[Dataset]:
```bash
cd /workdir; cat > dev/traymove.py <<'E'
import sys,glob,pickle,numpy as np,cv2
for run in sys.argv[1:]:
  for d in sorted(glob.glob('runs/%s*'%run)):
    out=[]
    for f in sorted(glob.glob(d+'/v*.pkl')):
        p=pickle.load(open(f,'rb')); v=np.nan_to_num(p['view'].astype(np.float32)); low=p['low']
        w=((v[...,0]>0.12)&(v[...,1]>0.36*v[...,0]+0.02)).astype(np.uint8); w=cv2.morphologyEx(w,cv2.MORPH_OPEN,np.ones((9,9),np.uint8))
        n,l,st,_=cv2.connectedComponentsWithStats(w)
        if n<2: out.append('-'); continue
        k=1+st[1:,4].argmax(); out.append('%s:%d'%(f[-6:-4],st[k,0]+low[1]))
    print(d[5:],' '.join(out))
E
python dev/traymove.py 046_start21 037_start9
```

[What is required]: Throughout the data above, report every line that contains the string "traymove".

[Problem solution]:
cd /workdir; cat > dev/traymove.py <<'E'
python dev/traymove.py 046_start21 037_start9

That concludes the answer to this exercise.